Always win without a winning strategy On Page 141, Axiom of Choice, Herrlich(2006)

Show that if in a game of the form $G(1, X_1, Y_1, A)$, the first player
  has no winning strategy, then the second player can always win, even
  though he may not have a winning strategy.

In this question, $G(1, X_1, Y_1, A)$ denotes a sequential game with two players. The first player starts with a choice from her action space $X_1$, and the second player player follows  with a choice in $Y_1$. $A$ is a sub set of $X_1 \times Y_1$, if the outcome belongs to $A$, then the second player wins, otherwise, the first player wins. A winning strategy for the first player is a choice $x$ from $X_1$, such that $\{x\} \times Y_1 \bigcap A = \emptyset$ ,while a winning strategy for the second player is a function $f:X_1 \to Y_1$, such that $X_1 \times f(X_1) \subseteq A$.
I'm confused with the scenario that the second player always win without a winning strategy.
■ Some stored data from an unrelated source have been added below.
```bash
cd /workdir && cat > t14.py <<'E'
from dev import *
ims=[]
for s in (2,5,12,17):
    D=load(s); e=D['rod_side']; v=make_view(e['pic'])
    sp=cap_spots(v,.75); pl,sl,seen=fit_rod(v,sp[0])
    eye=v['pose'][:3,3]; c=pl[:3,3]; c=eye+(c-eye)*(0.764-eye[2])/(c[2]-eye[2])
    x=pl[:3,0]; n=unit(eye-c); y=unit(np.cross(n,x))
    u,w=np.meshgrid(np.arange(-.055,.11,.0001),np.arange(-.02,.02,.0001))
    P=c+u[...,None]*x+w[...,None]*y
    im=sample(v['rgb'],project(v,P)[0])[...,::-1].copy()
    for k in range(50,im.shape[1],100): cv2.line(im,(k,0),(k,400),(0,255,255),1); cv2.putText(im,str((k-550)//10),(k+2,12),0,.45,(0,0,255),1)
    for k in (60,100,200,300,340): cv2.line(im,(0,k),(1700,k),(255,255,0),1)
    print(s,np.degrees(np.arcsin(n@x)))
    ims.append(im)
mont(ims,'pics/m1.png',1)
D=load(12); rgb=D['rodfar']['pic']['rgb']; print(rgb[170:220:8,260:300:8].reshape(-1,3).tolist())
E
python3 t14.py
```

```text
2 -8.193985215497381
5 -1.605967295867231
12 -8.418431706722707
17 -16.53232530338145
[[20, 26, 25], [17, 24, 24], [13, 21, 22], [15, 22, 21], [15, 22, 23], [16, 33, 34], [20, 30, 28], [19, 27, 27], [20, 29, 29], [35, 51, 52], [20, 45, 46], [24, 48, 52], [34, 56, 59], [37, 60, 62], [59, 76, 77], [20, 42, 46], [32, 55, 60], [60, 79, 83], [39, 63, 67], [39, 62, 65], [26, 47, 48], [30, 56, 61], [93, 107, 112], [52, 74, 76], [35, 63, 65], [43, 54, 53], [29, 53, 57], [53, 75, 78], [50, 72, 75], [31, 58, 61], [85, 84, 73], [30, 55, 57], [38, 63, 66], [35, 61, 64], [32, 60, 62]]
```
Why not they are tautological? 
 A: Suppose that Player I has no winning strategy, this means that for every move I does, II can find a move which assures that the outcome is in $A$. To say that II has a strategy is to say that there is one particular function which assures II the victory, rather just denying I the win.
One could argue that a possible way to devise a strategy for the second player would be to take $f(S)$ (where $S$ is some state) to return a move which denies I the win from the current state.
However if the axiom of choice fails such choice may not exist. Regardless to that, by induction we can show that II can always deny the victory.

As Theorem 6.4 on p. 139 states this game is always determinate if and only if AC holds. So a counterexample would have to come from a situation where the axiom of choice fails.
Let $X=\omega$ and let $Y$ be a Russell set, which is a set that can be partitioned into a countable union of pairs whose product is empty. We define the following $A=\{(i,p)\mid p\in P_i\}$ where $P_n$ is the $n$-th pair in a fixed partition of $Y$ into pairs.
Clearly Player I has no winning strategy here, because $P_i\neq\varnothing$, so it cannot assure its winning. However II does not have a winning strategy either because that such winning $f$ would have to tell II which element to choose from $P_i$ for all $i\in\omega$.
If I won then at some stage II didn't choose $p\in P_i$, which is preposterous. So despite II not having a clear strategy to win -- he cannot lose.